Le défi fou de Pierre Gillis

En un seul dessin étonnant de réalisme, Pierre Gillis a concentré tout l’univers de Jan Van Eyck. On y voit vraisemblablement le peintre lui-même comme son frère Hubert, entre des personnages comme l’évêque Donatius de Reims, Marguerite Van Eyck, le chancelier Nicolas Rolin, Isabelle Borluut, le Chanoine Joris van der Paele, Giovanni et Constanza Arnolfini, le Cardinal Niccolo Albergati, Baudouin de Lannoy, Jan de Leeuw, Sainte Barbara de Nicomédie...

Le projet fou du dessinateur Pierre Gillis: représenter, en un unique dessin, les 25 maîtres absolus de l’histoire de la peinture. Six mois de travail par dessin. C’était son dernier challenge. 

Pour  réaliser son défi, Pierre a dessiné pendant trois à quatre heures chaque jour, dimanches compris.

Aux murs de sa petite maison de Gentbrugge (Gand), quelques belles toiles de son grand-père Piet Gillis, surnommé le dernier impressionniste flamand. Devant lui, à plat sur une table, la feuille d’épais velin sur laquelle son crayon qui ne tremble pas dessine l’univers entier d’un des 25 plus grands peintres de tous les temps qu’il a choisi d’illustrer. Leurs œuvres, leur famille, leurs mécènes, les demeures et les lieux où ils ont vécu, les grands moments de leur vie, tout s’imbrique avec une minutie d’horloger et une précision de scalpel dans une seule image de 60 cm de large. Au prix de plusieurs années de recherches et de six mois de travail, au bas mot, pour un unique dessin d’une extraordinaire finesse. 

“Il n’y a pas de défaut quand on y met le temps et le soin qu’il faut.”
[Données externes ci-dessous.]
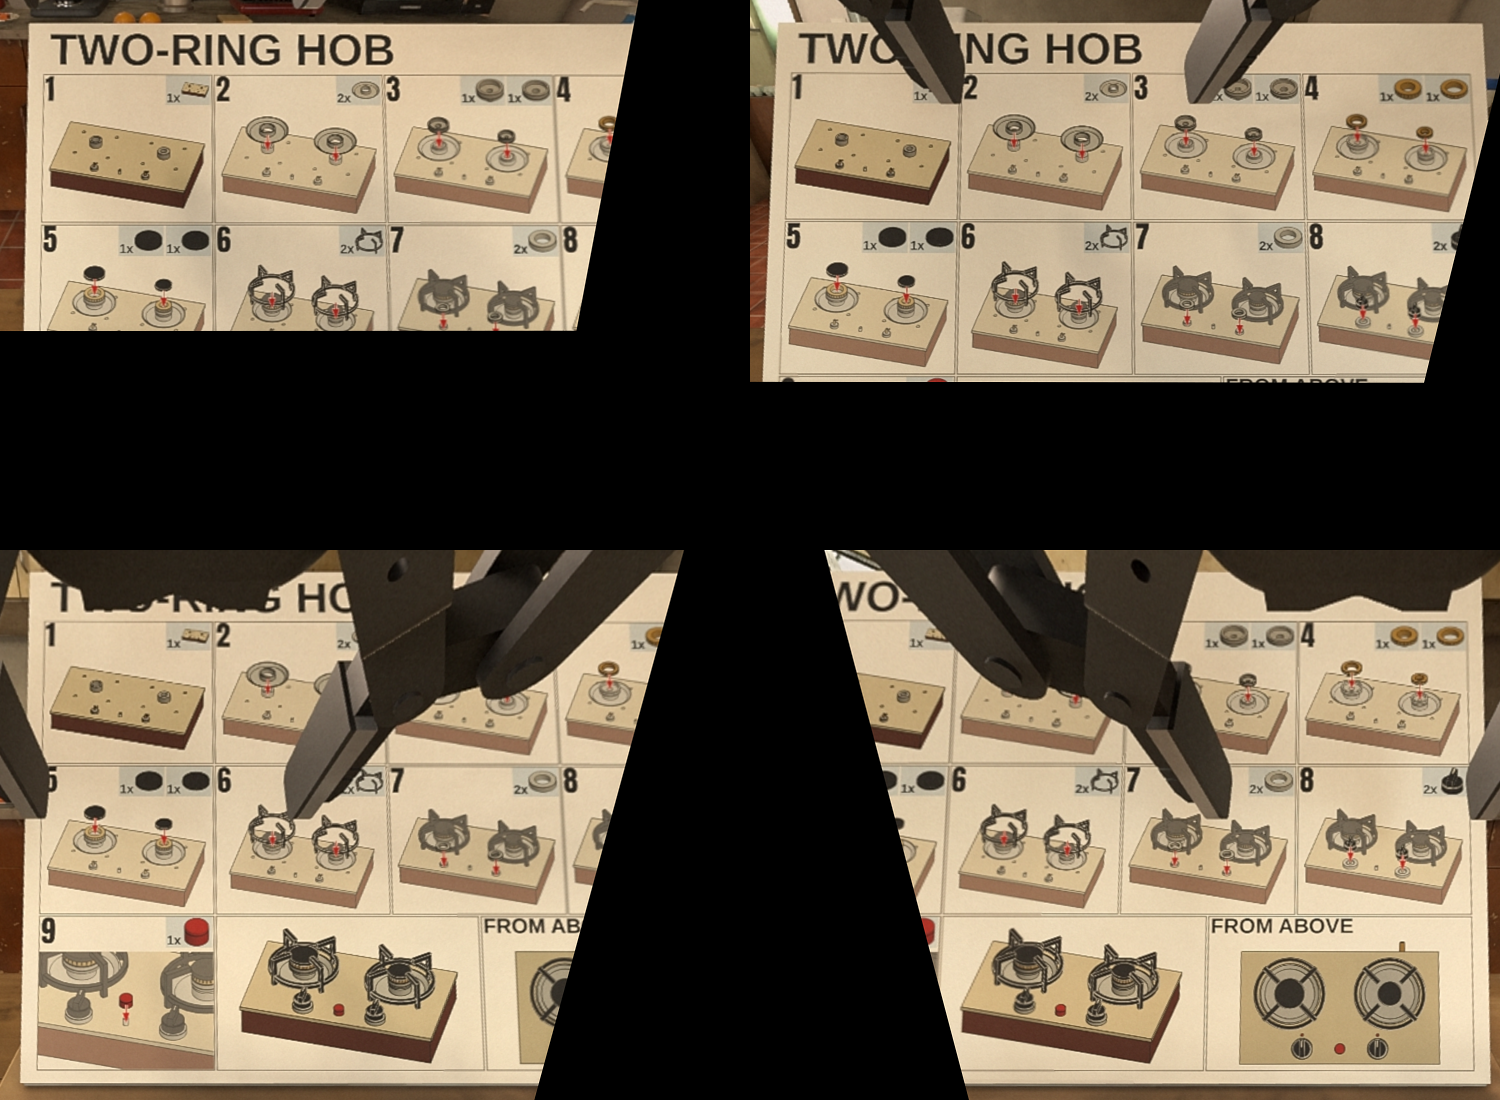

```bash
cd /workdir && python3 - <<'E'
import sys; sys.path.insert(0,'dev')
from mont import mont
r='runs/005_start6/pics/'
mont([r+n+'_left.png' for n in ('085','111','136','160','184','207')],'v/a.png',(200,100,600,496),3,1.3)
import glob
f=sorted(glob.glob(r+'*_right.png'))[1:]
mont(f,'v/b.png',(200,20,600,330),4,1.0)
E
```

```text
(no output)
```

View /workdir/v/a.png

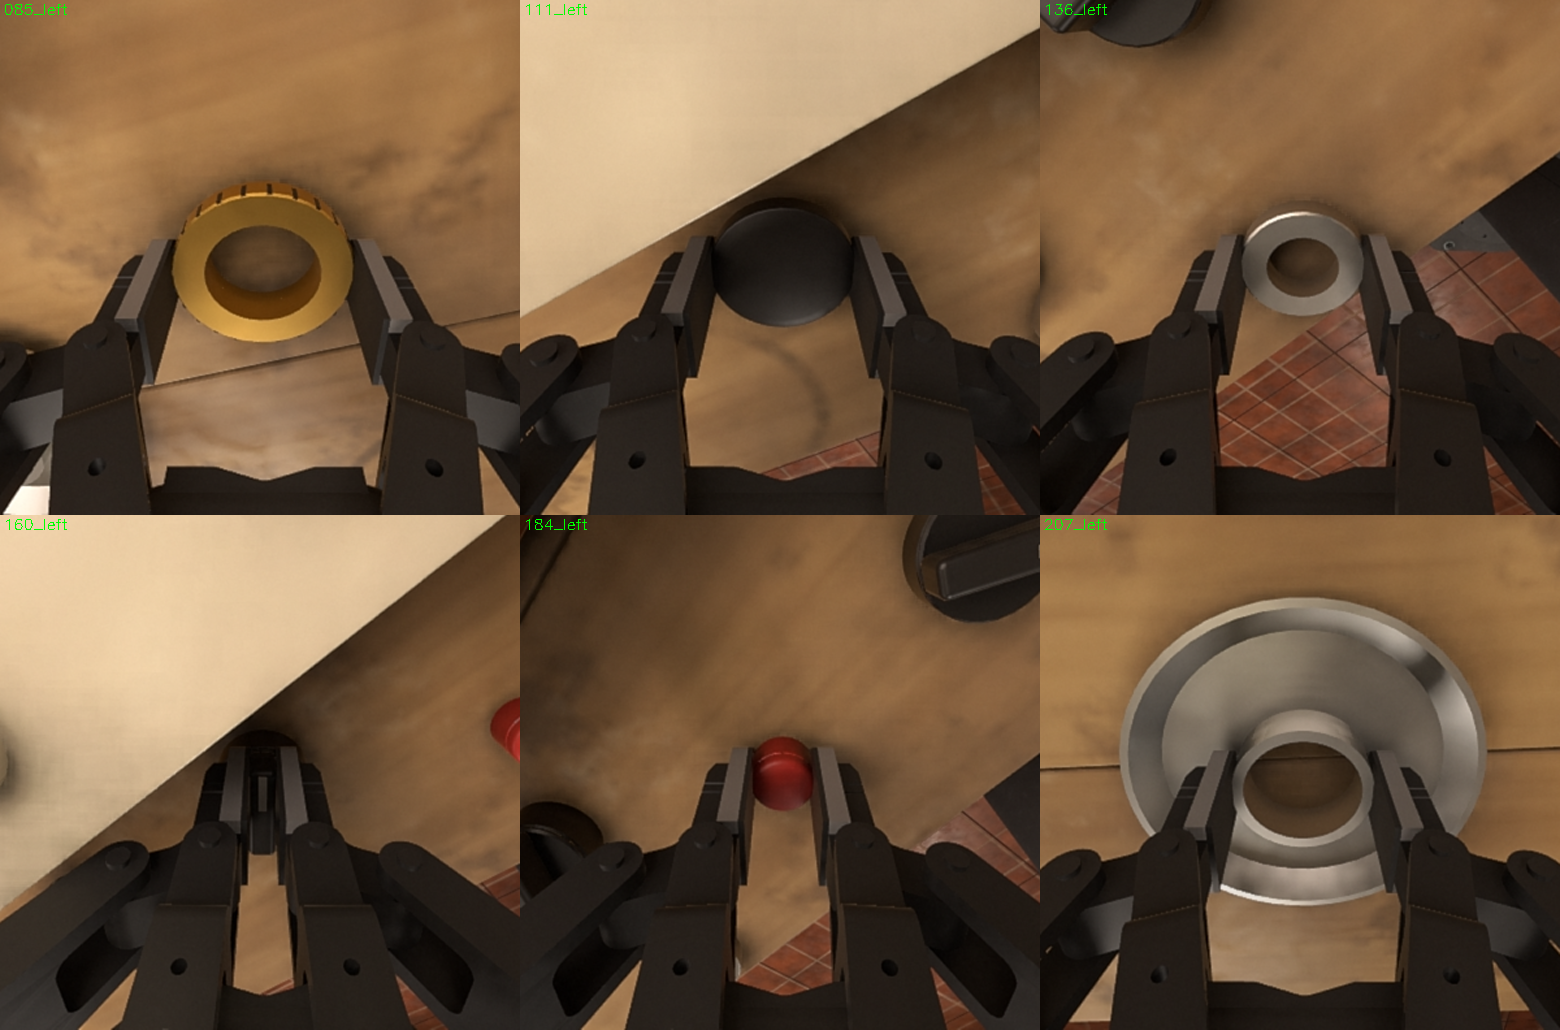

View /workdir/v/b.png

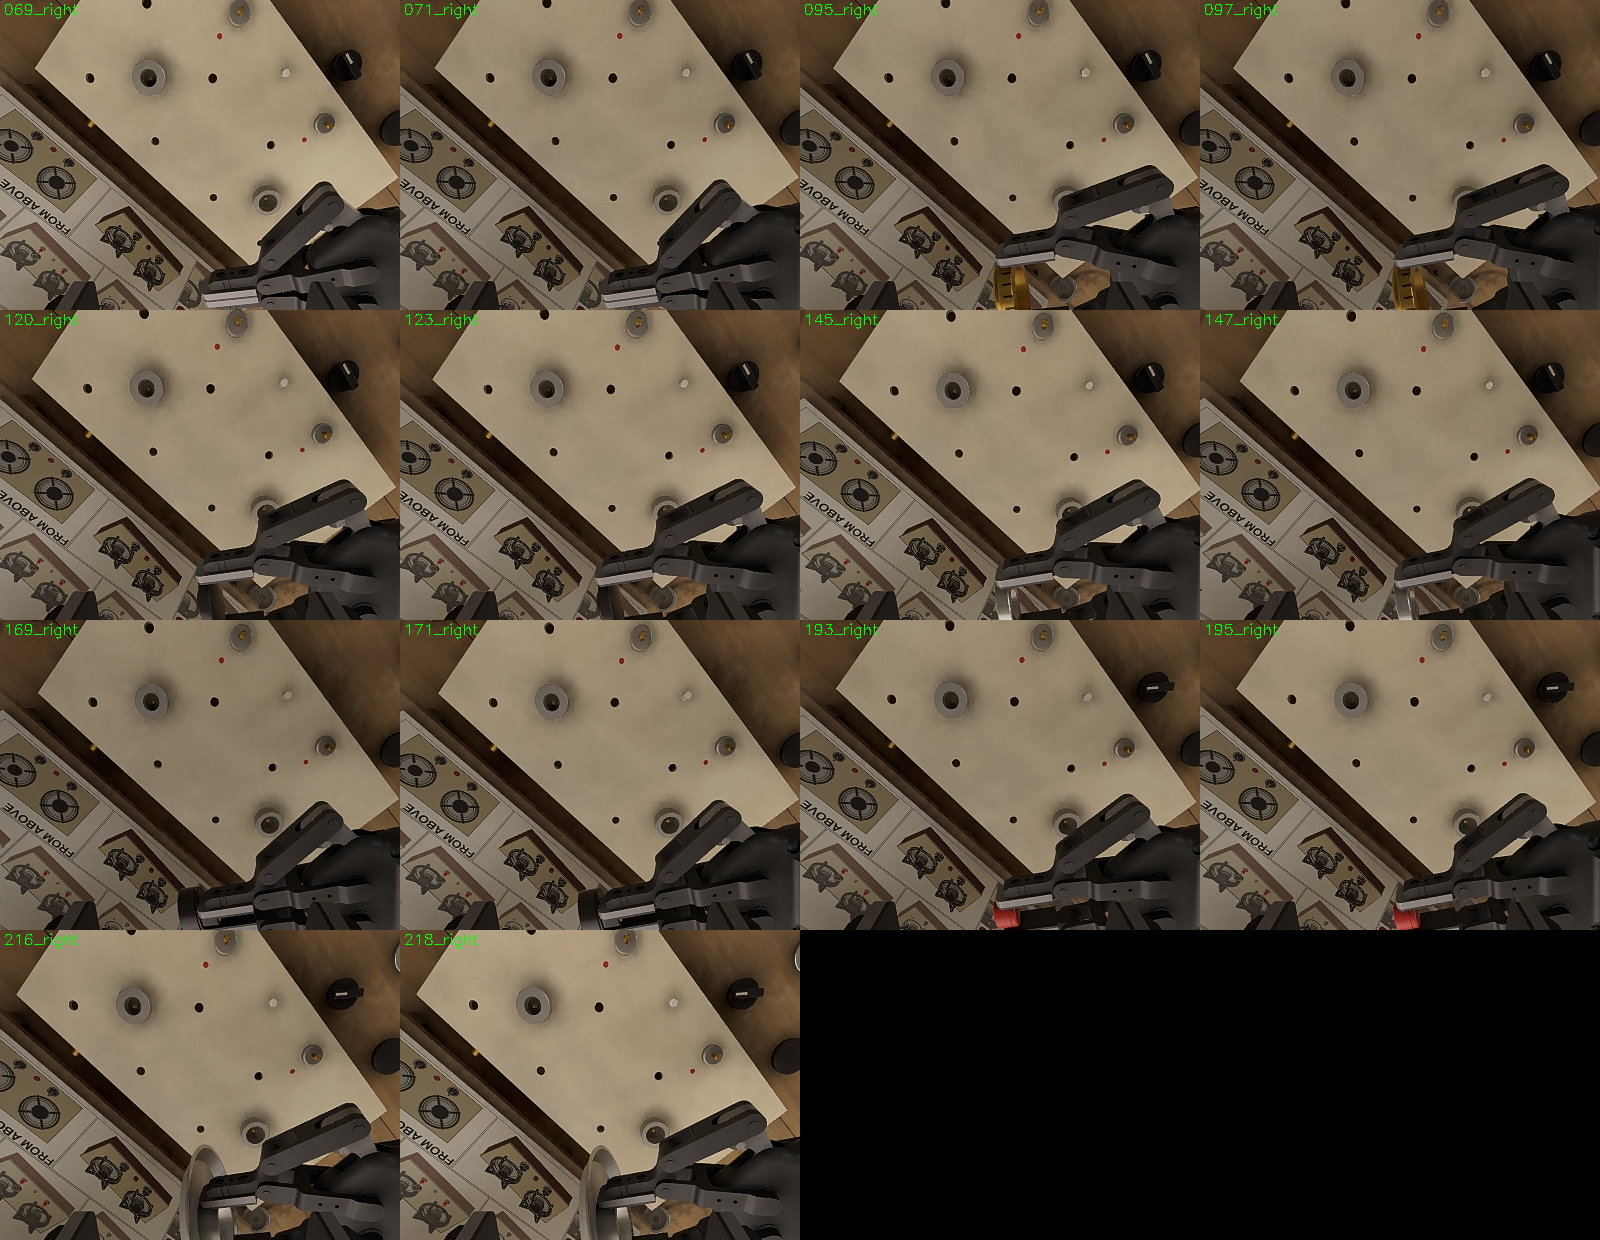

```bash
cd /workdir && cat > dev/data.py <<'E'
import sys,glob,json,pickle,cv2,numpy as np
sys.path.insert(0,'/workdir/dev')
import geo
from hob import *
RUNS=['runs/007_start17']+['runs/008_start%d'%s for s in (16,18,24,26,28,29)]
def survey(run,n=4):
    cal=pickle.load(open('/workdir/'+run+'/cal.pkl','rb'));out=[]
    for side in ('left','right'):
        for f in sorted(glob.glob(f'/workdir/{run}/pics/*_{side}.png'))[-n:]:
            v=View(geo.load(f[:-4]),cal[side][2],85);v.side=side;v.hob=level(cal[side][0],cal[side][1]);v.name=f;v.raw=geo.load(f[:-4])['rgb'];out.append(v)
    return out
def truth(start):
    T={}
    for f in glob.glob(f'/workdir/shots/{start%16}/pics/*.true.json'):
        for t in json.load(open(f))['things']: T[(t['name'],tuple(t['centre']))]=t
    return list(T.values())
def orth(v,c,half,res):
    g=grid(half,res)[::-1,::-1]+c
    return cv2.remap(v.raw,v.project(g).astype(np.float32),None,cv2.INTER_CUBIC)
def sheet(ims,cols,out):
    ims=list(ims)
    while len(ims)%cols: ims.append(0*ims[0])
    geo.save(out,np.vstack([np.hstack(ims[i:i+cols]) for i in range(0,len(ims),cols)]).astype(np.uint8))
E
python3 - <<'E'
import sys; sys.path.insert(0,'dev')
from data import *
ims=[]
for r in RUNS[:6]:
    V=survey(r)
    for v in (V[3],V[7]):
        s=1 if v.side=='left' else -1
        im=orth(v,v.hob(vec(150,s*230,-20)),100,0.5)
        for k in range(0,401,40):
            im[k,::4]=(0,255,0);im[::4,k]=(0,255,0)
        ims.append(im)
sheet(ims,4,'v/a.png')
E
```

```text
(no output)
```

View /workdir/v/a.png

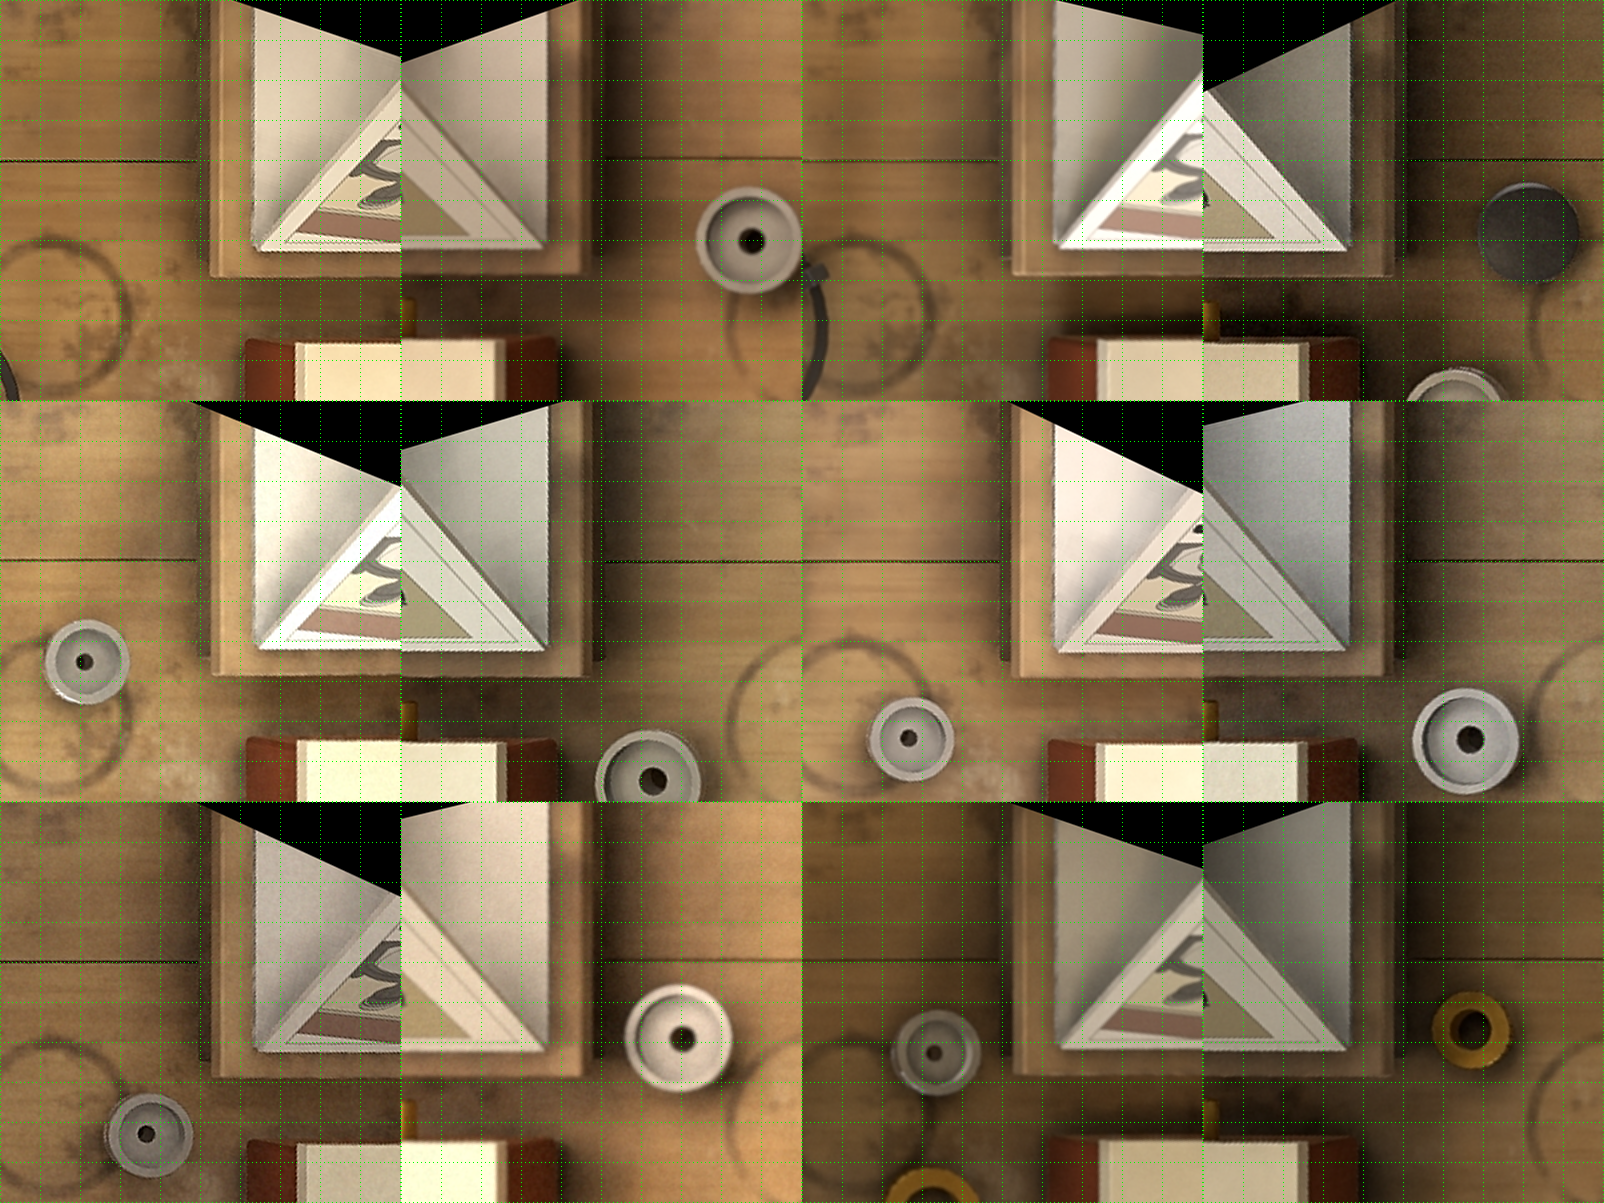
Ni gomme ni grattoir pour rattraper les défauts, il n’en a pas:  “Il n’y a pas de défaut quand on y met le temps et le soin qu’il faut.” Architecte de métier et dessinateur hors pair, Pierre a décidé un jour, à l’approche de sa septième décennie (il a 75 ans aujourd’hui), de se lancer dans ce travail titanesque, l’ultime pour lui. En commençant bien sûr par Jan Van Eyck, fatalement le peintre le plus cher au cœur de ce dessinateur amoureux de sa ville de Gand, qu’il ne quitterait pour rien au monde. Connu comme un loup blanc dans la cité d’Artevelde sous son pseudonyme de caricaturiste, Gipi, (pour Gillis, Pierre) il en a croqué tous les B.V. (Bekende Vlamingen, Flamands connus) et leurs quartiers de résidence pendant des années de collaboration au journal local, “De Gentenaar”. 

Pierre Gillis, avant d'achever le dessin sur Escher

Il a commencé à Uccle, avec Franquin

C’est à Gand, à Saint-Luc, qu’il a étudié l’architecture. Mais c’est à Uccle, dans l’atelier d’André Franquin qu’il considère comme un des plus grands génies du dessin, qu’il a vraiment découvert sa vocation de caricaturiste: “Nous étions quelques débutants autour de lui. Il nous a donné à chacun un crayon et nous a montré, en nous tapant sur les doigts, comment le tenir et surtout, comment dessiner en s’appuyant sur le bout du petit doigt posé sur le papier. Le petit doigt devient ainsi un point d’appui, un pivot autour duquel la main tourne, tenant fermement le crayon sans tremblements ni fatigue.” La première leçon, magistrale, a été la bonne. Gillis a continué à collaborer au sein de l’atelier de Franquin, avant de se lancer solo dans une carrière qui lui a valu un titre de meilleur dessinateur d’Europe – tout en exerçant par ailleurs la profession d’architecte et en devenant également, par goût, un excellent chef coq. Il met la même passion à concocter des menus (et à les calligraphier) que dans tout ce qu’il entreprend. Pour faire vivre le monde de Jan Van Eyck avec exactitude jusque dans les tentures et les vases de fleurs, il a écrémé plus de 500 toiles de l’époque. Et a fait de même avec Jérôme Bosch, Léonard de Vinci, Le Caravage, Rembrandt, Rubens, Vermeer, Dürer, Michel-Ange, Turner, Goya, Van Gogh, Monet, Picasso, Mondrian, Escher, Lucian Freud, Ensor, Wilkie, Alfred Stevens, De Kooning, Hokusai, Caspar Friedrich, Andy Warhol, Roy Liechtenstein, Frida Kahlo… L’immense travail est aujourd’hui terminé. Gipi a encore quelques années de plaisir devant lui, mais pour quel projet? S.P.